13 yıllık ev hanımlığından sonra okul hayatına atılan iki çocuk annesi Meryem Kılıç, açık öğretim lisesinden yüksek lisansa uzanan başarı öyküsünü Diriliş Postası’na anlattı. Kılıç, “Başarı en başta inanmak ister. Başaracağınıza inanmalı ve Allah’tan istemelisiniz. Bunun yanı sıra sabır, gayret ve istikrar. Bu üç şey ibadette olduğu gibi eğitimde, akademik hayatta da böyle. İnanmak size güç verir, sabır bütün kapıları açar, gayret kaliteyi arttırır ve istikrar da neticelendirir.” dedi.

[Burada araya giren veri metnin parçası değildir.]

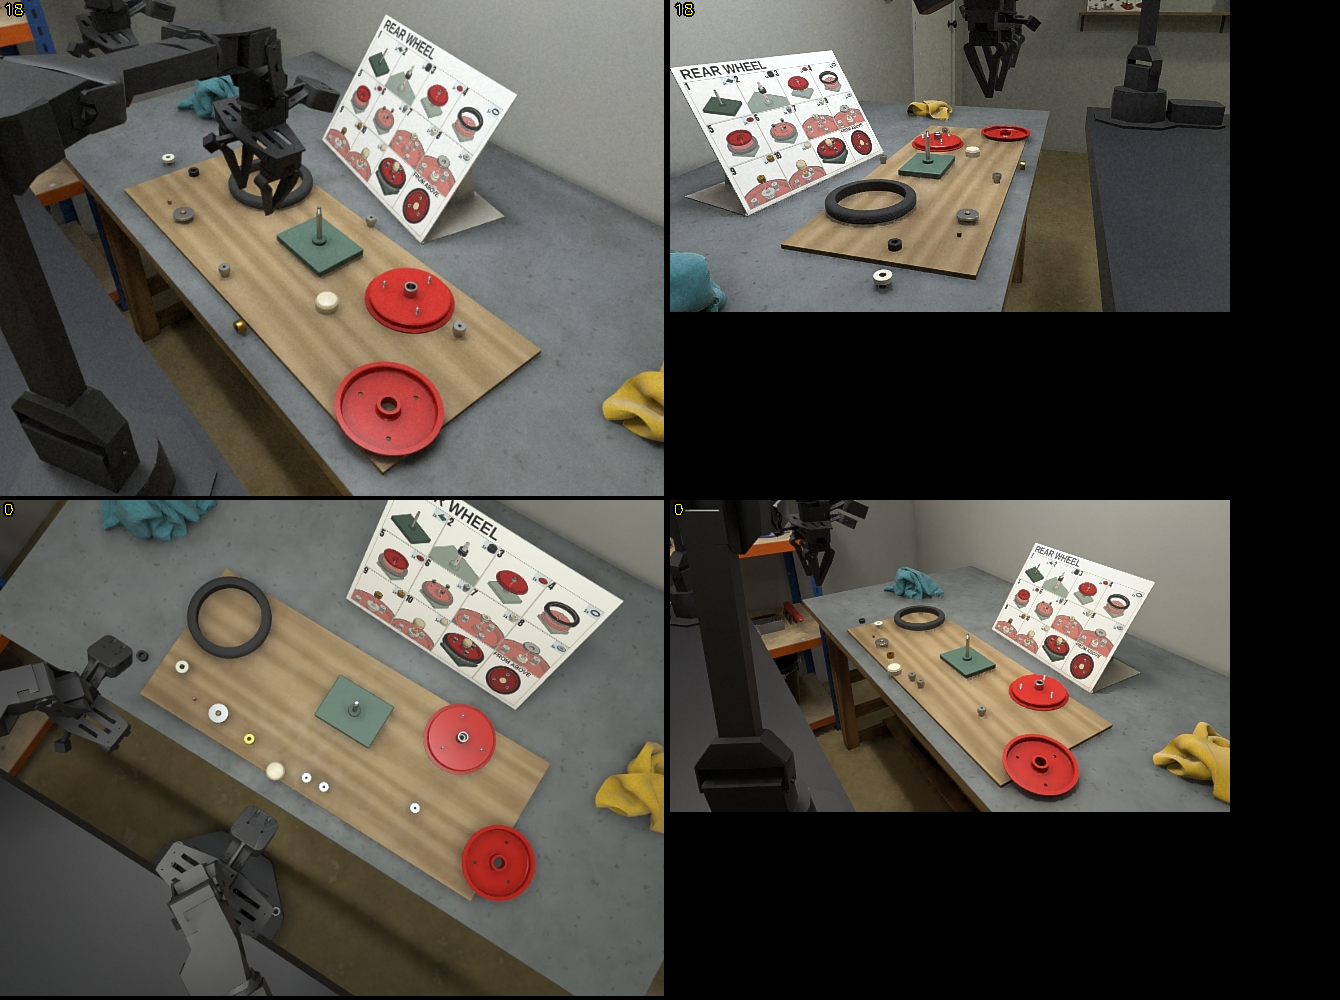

YAŞADIĞIM BUNALIM BENİ OKUMAYA İTTİ

90’lı yılların sonunda Almanya’dan Türkiye’ye evlilik nedeniyle gelen Meryem Kılıç, Türkiye’ye gelince yaşadığı maddi, manevi ve kültürel sıkıntılardan doğan bir arayışla okuma kararı aldığını söyledi. Kılıç, “Almanya’da okuma hevesim yoktu. Sebebini bilmiyorum. Belki okullarda bizim hevesimizi kırdıkları için olabilir. Kendimizi oraya ait hissedemediğimiz için olabilir. Ailem okumamız için çok teşvik etmiyordu ama okusaydım da karşı gelmezlerdi. Desteklerdiler, babamın kız çocuğunu daha iyi yetiştirme hevesi vardı. Kendi okuma hevesim yoktu ama daima eğitimli insanlar dikkatimi çekiyordu. Evlenip Türkiye’ye geldikten sonra buraya alışma ve eğitim sistemini tanıma sürecim oldu. Akraba, apartman günlerine katılmaya başladım. Orada çok sıkıldım ve vaktimi boşa harcadığımı hissettim. Sabah kalkar kalkmaz cama koşuyordum ve işe, okula giden insanları izliyordum. Onların hayatı benim artık ilgimi çekmeye başlamıştı. Almanya’da belki o özgüvene sahip değildim, Türkiye’ye geldikten sonra bazı şeyler bende değişti. Kişiliğimi buldum. Artık bir şey yapmam gerektiğini düşündüm. Bir bunalımdan ortaya çıktı aslında. Bir gün, ‘Ben okusam mümkün mü bu?’ dedim. Sonra denklik çıkarmaya gittim. Almanya’da en düşük seviyedeki liseden mezundum. Türkiye’deki 9. Sınıf liseye denk olduğumu öğrendim. 28 yaşımda, okula giden iki çocuk annesi bir ev hanımı olarak liseyi açık öğretimden okumaya karar verdim. Açık öğretim kitaplarımı aldığım ilk gün çok mutluydum. Kitaplardan lezzet aldığımı fark ettim. Kitapları keşfettim.” sözleriyle okuma serüvenine nasıl başladığını anlattı.

BEN KENDİME İNANIYORDUM

13 yıllık ev hanımlığından sonra okula başlayınca ilk başta çok zorlandığını ama okumaya devam ettikçe zihninin açıldığını hissettiğini söyleyen Kılıç kitapları ve sınavlara girmeyi çok sevdiğini söyledi. 4 yıllık liseyi başarı ve gayretiyle 2 buçuk senede bitiren Kılıç, “Hayat benim için buydu, onu anladım. 4 yıllık liseyi 2 buçuk yılda tamamladım. Lise son sınıfta, tek kaynak kitapla üniversiteye hazırlandım. Çocukları uyutup günde 3-4 saat sınava çalışıyordum. Çevremdeki herkese üniversite sınavına hazırlandığımı söylemiyordum. Söylediğim kişiler de ‘bu da üniversite mi kazanır’ gibi biraz küçümsüyorlardı. Bana başkalarının güvenmesi ya da inanması gerekmiyordu, ben kendime inanıyordum. Bence bir insanın kendi kendini motive etmesi, kendisine inanması başarıya götüren en büyük unsur. Üniversite sınavına girdim. Sınavdan çıkınca çok ümitli olmasam da barajı geçtiğimi öğrendim. Bu benim için ilk etapta yeterliydi.” dedi.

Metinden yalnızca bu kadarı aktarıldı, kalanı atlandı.